Электрофорез выявил, что продукты ПЦР-РВ имеют размеры от 50 пн до 200 пн. Этот размер соответствует рекомендуемым размерам ампликонов для получения последовательных и надежных результатов ПЦР-РВ [29].
Таким образом, у пациентки с впервые выявленным РШМ в эритроцитарной взвеси не наблюдалось безусловного отсутствия продуктов амплификации с праймерами для ДНК L1 ВПЧ и подтвердилось наличие генов β-глобина генома человека.
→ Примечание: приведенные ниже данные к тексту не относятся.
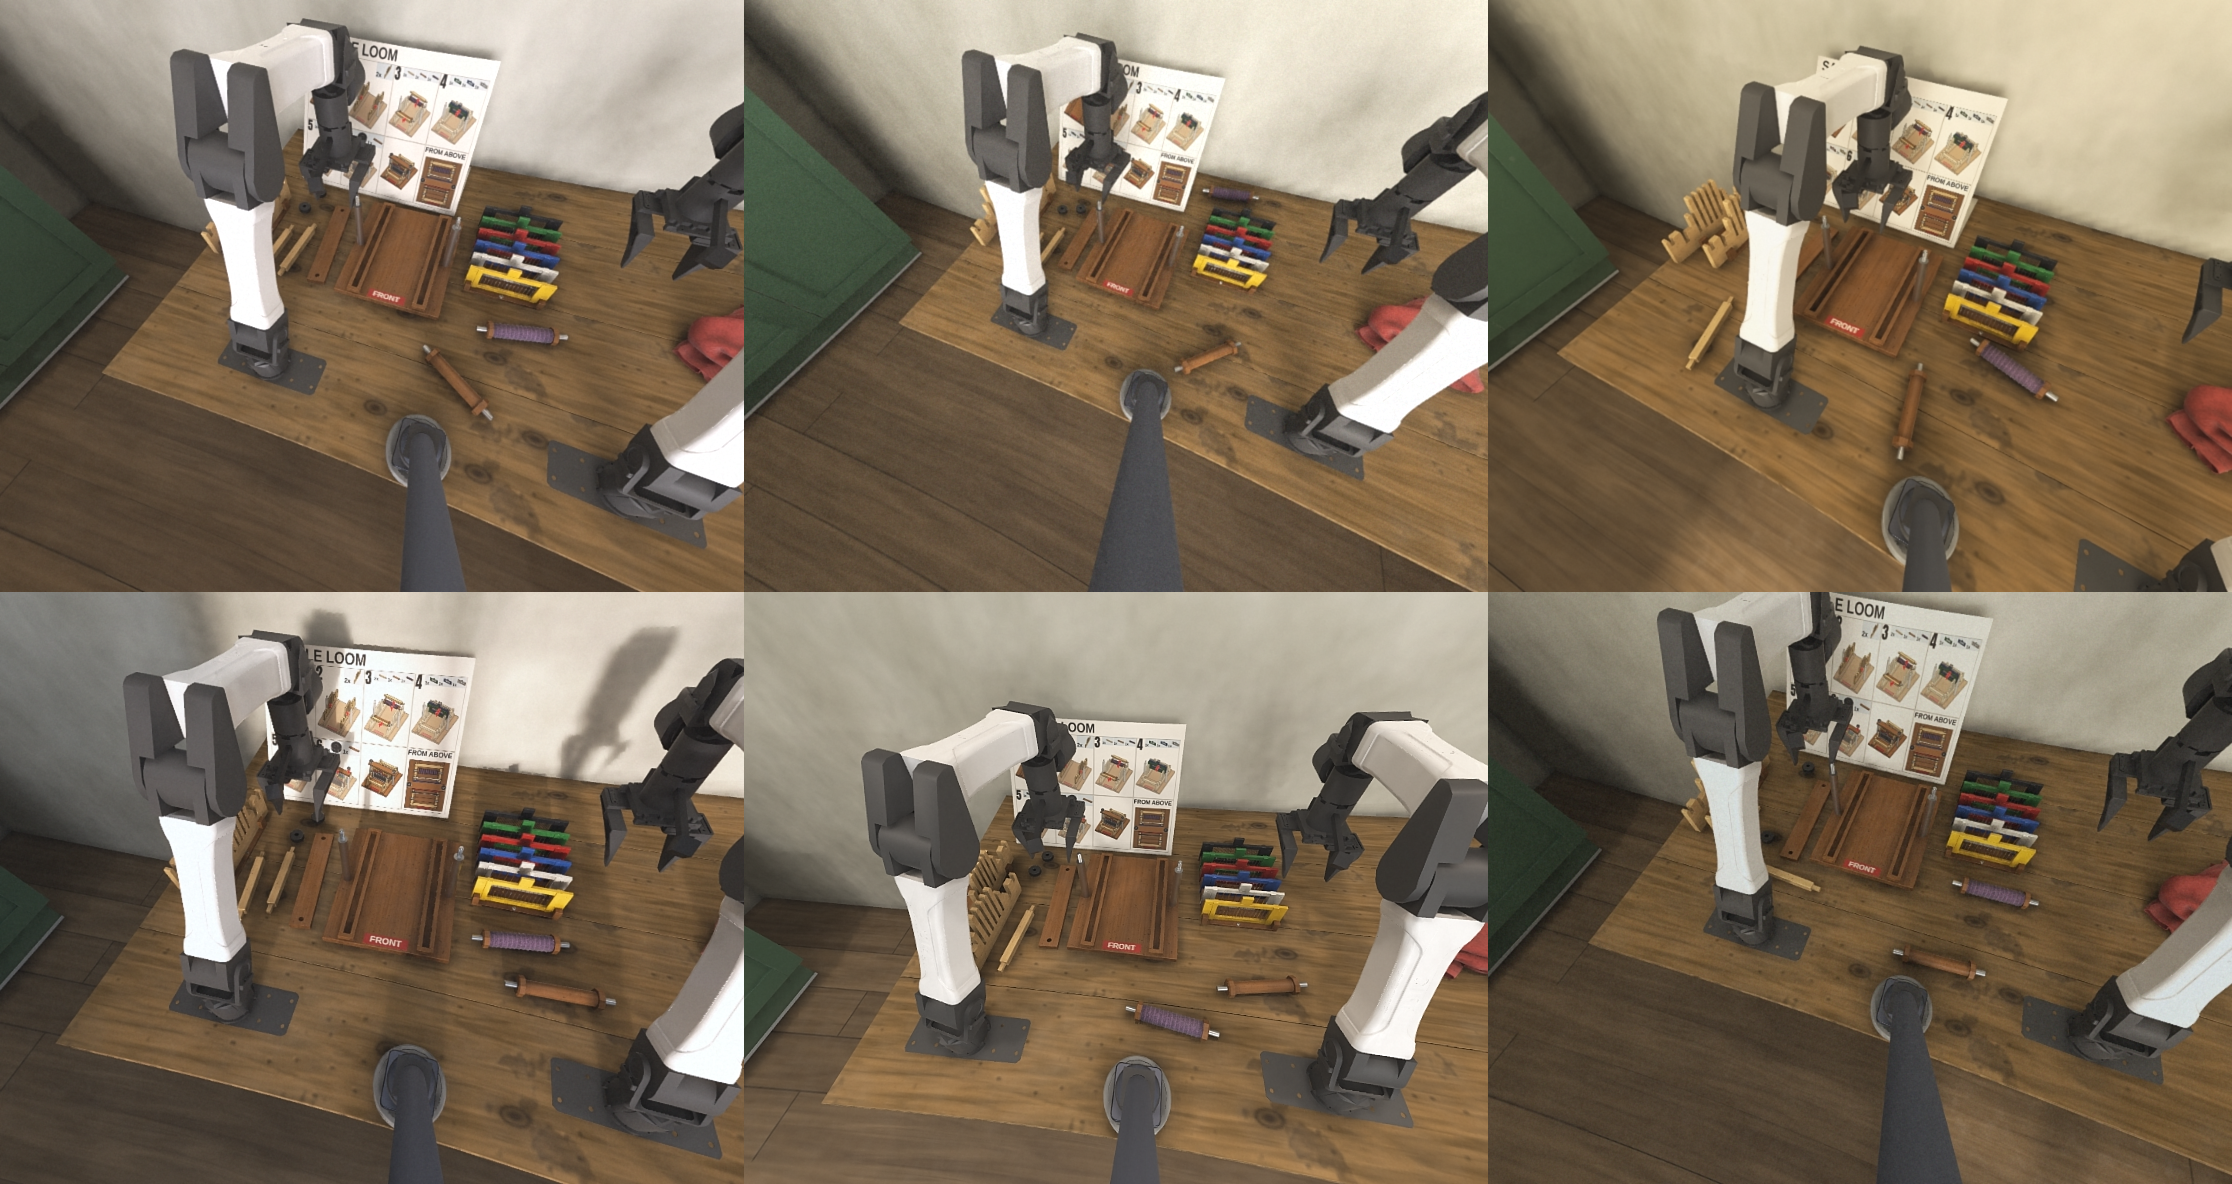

Так как в эритроцитарной взвеси, обработанной трипсином, присутствие продуктов амплификации изучаемых генов исходной ДНК не было подтверждено, можно предположить, что циркулирующая ДНК, которая может быть маркером РШМ, прикреплена к поверхности эритроцитов с помощью рецепторов.
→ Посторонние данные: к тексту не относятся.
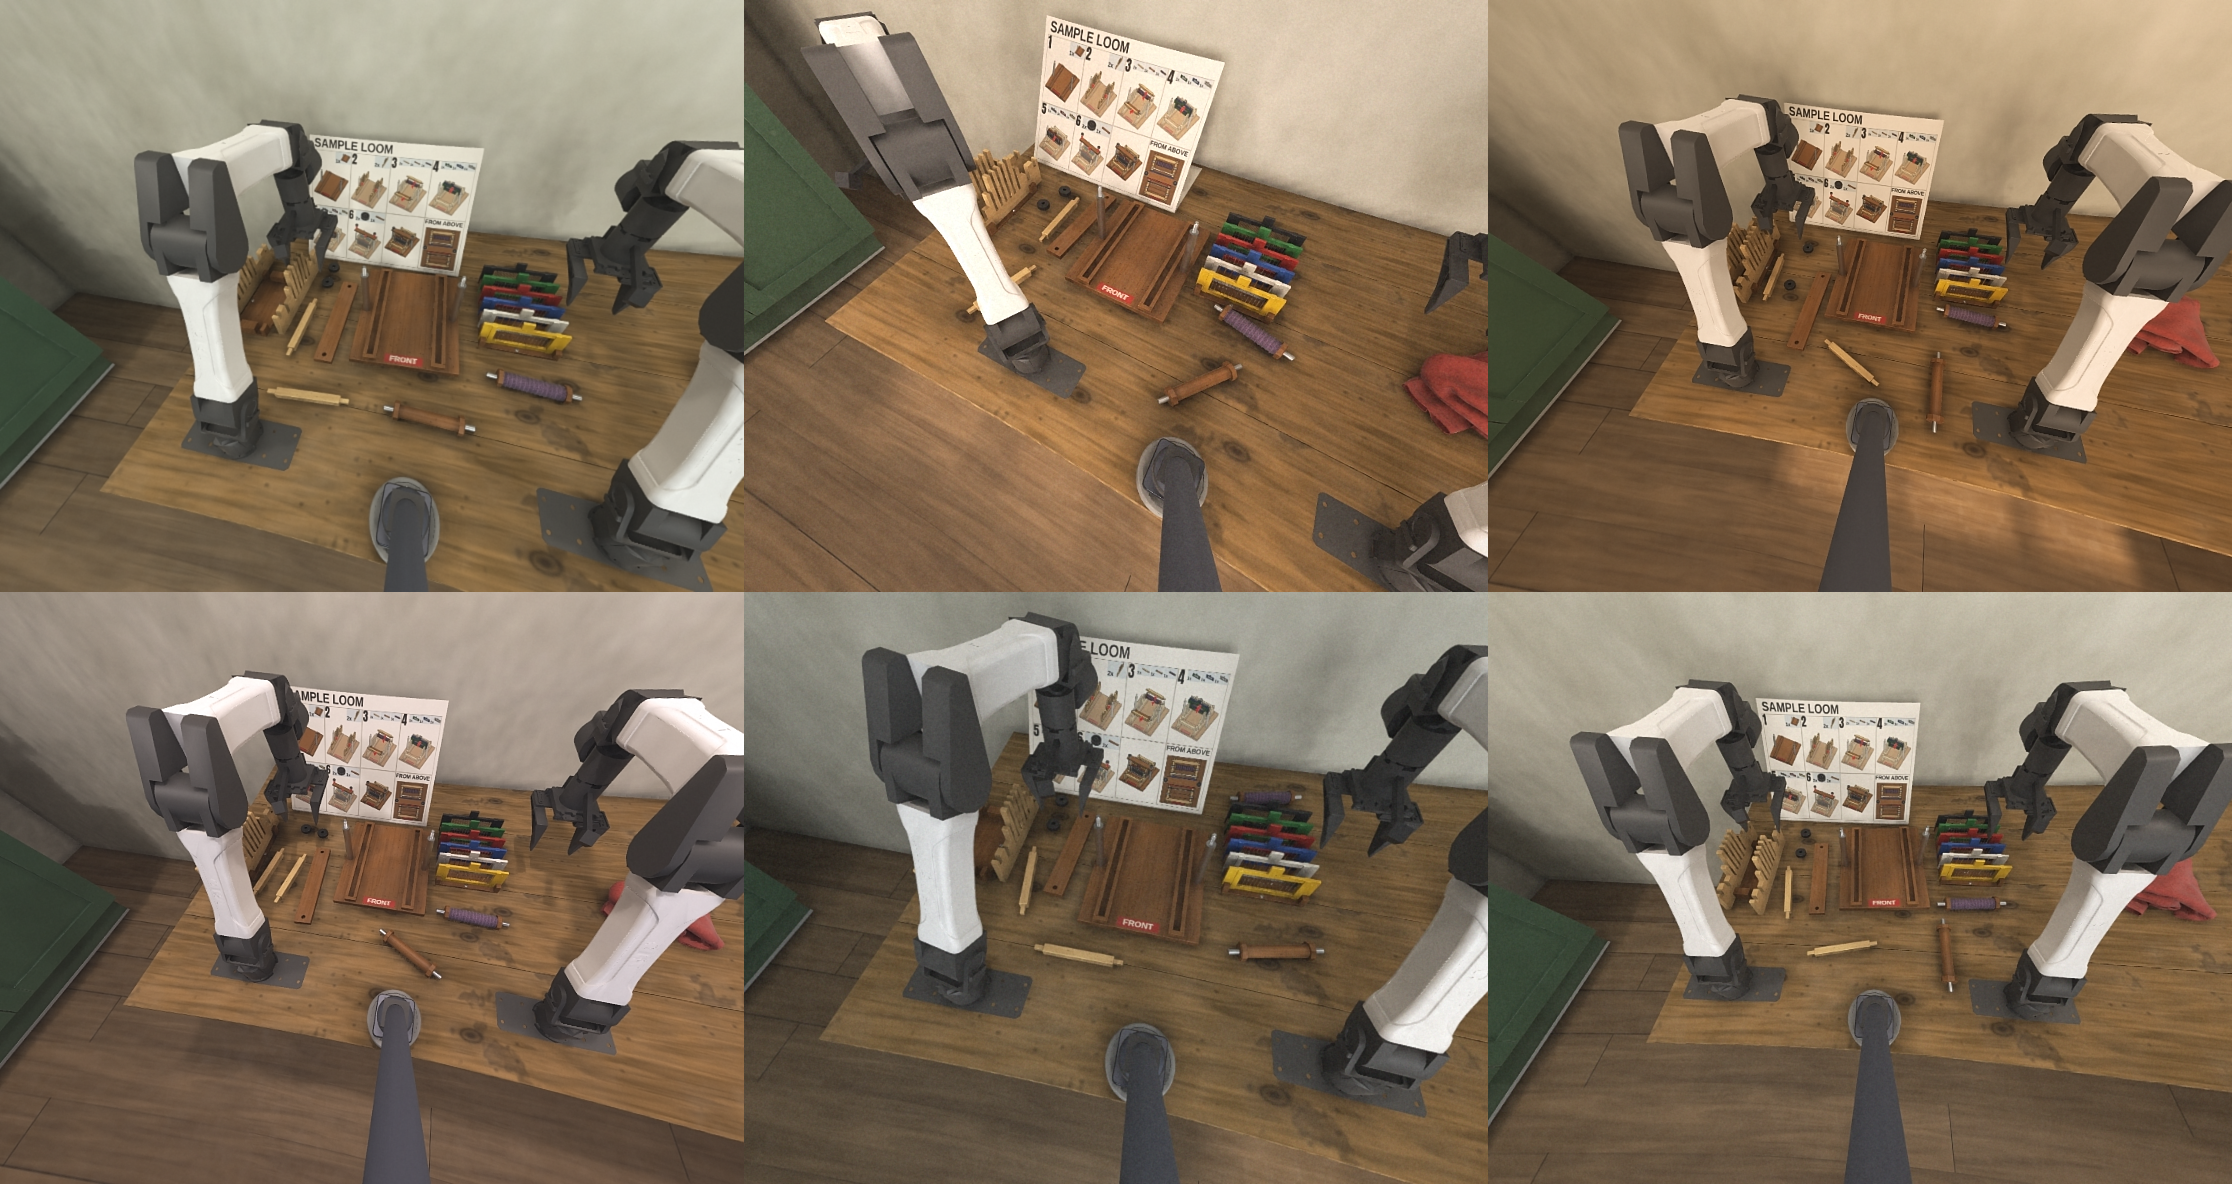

Возможность прикрепления ДНК, в том числе опухолевой ДНК, к поверхности эритроцитов была обсуждена выше. Однако в этом эксперименте ДНК, пусть даже в которой не произошла детекция изучаемых генов, была обнаружена в эритроцитарной взвеси после обработки ее трипсином. Мы упомянули в самом начале раздела, что ДНК была выявлена в этом образце в достаточной концентрации, и это будет являться предметом обсуждения для продолжения исследования. Вероятно, обнаружение ДНК в эритроцитарной взвеси после обработки ее трипсином связано с неспецифическим связыванием ДНК с поверхностью эритроцитов. Во всяком случае, на примере ядерных клеток в исследовании Д.Н. Беляева показана адсорбция фаговой и плазмидной ДНК к мышиным фибробластам и клеткам миеломы, при этом дополнительная предобработка клеток трипсином не влияла на эффективность адсорбции ДНК [30].
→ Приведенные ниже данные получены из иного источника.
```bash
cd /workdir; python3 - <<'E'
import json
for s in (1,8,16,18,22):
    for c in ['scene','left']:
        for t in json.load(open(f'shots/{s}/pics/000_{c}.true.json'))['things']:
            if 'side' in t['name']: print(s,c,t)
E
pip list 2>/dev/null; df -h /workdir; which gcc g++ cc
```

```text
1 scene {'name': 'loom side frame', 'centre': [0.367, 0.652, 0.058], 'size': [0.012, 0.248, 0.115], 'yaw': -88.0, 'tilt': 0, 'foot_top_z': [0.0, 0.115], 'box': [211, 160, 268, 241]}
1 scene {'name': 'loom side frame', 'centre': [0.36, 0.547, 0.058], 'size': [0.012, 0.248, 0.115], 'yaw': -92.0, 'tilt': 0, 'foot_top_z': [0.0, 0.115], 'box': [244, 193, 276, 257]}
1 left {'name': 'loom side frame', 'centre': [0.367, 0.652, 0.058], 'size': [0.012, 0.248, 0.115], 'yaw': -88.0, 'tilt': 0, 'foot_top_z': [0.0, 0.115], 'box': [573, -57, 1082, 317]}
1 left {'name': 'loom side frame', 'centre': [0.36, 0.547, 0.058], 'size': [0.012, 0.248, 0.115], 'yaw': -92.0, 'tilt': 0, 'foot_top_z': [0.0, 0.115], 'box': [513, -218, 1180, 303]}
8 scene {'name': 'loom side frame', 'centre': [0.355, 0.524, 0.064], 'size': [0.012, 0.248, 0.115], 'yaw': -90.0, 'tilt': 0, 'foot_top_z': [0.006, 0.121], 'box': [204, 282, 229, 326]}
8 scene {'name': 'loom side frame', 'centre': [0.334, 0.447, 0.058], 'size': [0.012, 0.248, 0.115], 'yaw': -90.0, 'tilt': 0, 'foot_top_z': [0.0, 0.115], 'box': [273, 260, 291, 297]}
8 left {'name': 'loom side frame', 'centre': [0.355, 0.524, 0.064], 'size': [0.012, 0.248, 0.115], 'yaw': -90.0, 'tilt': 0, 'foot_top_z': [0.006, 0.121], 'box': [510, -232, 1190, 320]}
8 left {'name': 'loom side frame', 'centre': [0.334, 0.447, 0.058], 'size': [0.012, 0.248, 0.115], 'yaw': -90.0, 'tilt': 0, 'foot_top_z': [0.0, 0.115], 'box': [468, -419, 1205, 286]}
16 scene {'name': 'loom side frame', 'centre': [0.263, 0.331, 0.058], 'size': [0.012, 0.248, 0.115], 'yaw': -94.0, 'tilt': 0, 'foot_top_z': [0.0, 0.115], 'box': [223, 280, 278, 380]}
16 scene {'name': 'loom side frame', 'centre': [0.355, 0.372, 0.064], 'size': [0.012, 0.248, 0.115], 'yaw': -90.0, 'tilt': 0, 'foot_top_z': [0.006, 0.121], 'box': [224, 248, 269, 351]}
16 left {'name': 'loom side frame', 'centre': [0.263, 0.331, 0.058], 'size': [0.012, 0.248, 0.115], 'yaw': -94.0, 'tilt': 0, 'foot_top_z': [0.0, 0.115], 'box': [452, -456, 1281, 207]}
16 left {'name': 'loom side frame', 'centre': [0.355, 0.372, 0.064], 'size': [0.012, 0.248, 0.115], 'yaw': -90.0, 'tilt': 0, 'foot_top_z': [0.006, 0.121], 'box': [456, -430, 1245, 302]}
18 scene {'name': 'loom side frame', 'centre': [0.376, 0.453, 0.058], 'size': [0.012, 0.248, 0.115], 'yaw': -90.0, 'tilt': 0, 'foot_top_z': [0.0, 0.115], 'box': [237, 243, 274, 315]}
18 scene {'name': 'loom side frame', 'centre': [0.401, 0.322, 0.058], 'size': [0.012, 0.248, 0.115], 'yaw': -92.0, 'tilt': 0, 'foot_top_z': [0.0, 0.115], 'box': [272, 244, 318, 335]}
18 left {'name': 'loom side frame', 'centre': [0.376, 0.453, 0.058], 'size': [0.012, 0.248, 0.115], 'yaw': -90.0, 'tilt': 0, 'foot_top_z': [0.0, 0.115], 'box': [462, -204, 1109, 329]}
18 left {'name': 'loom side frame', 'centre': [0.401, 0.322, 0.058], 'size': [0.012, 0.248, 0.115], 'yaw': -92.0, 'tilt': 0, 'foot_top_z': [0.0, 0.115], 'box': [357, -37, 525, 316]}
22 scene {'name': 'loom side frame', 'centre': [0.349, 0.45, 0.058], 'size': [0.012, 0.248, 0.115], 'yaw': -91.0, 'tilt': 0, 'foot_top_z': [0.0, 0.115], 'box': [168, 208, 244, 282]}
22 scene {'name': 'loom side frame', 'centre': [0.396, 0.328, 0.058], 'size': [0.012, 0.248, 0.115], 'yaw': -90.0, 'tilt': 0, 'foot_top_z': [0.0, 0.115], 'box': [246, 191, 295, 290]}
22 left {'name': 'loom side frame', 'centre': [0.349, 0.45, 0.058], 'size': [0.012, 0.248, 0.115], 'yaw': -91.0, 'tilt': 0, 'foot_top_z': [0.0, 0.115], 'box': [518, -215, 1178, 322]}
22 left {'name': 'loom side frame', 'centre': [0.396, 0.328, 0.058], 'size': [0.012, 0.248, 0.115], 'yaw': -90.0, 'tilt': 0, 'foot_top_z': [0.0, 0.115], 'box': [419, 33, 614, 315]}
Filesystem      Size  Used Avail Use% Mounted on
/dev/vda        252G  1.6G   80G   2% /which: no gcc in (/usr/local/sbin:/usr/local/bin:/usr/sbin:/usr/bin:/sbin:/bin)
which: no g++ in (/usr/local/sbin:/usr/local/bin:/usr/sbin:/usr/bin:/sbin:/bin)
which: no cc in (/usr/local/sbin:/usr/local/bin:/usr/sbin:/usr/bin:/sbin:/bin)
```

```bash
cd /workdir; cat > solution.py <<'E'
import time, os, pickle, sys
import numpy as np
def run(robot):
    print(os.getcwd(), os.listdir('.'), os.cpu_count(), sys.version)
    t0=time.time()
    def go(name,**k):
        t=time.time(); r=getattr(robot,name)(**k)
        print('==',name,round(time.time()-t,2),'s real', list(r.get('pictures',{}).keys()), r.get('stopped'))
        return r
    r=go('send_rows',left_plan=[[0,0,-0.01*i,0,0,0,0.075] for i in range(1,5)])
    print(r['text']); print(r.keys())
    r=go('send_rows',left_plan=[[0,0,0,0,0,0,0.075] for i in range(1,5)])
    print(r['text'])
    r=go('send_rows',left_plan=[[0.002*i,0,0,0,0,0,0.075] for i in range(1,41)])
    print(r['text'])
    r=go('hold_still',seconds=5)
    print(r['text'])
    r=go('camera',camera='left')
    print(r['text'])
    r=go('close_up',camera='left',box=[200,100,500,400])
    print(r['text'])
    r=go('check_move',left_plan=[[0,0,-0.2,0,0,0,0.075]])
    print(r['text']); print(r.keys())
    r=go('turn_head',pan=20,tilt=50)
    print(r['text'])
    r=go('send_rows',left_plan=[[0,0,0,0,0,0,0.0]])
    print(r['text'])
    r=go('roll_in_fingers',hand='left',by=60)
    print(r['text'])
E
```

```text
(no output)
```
Заключение. Конечно, наше исследование имеет ограничения – мы не исключаем технических ошибок. Поэтому исследование должно быть расширено – требуется большее количество пациенток как с РШМ, так и с неоплазиями шейки матки и здоровых пациенток. Важным сейчас для продолжения исследования представляется использование других праймеров для ДНК ВПЧ и ДНК человека наряду с использованными в этой работе. Также необходимо собрать более широкую личную, в том числе медицинскую, информацию о пациентках.
Тем не менее, наша стартовая экспериментальная работа показала, что исследование по обнаружению в безъядерных фракциях крови фрагментов циркулирующей ДНК с помощью ПЦР-РВ с использованием доступных праймеров для ДНК ВПЧ и ДНК человека должно быть продолжено. Такое исследование может лечь в основу создания доступного по стоимости и легко воспроизводимого малоинвазивного молекулярно-генетического теста для раннего выявления РШМ.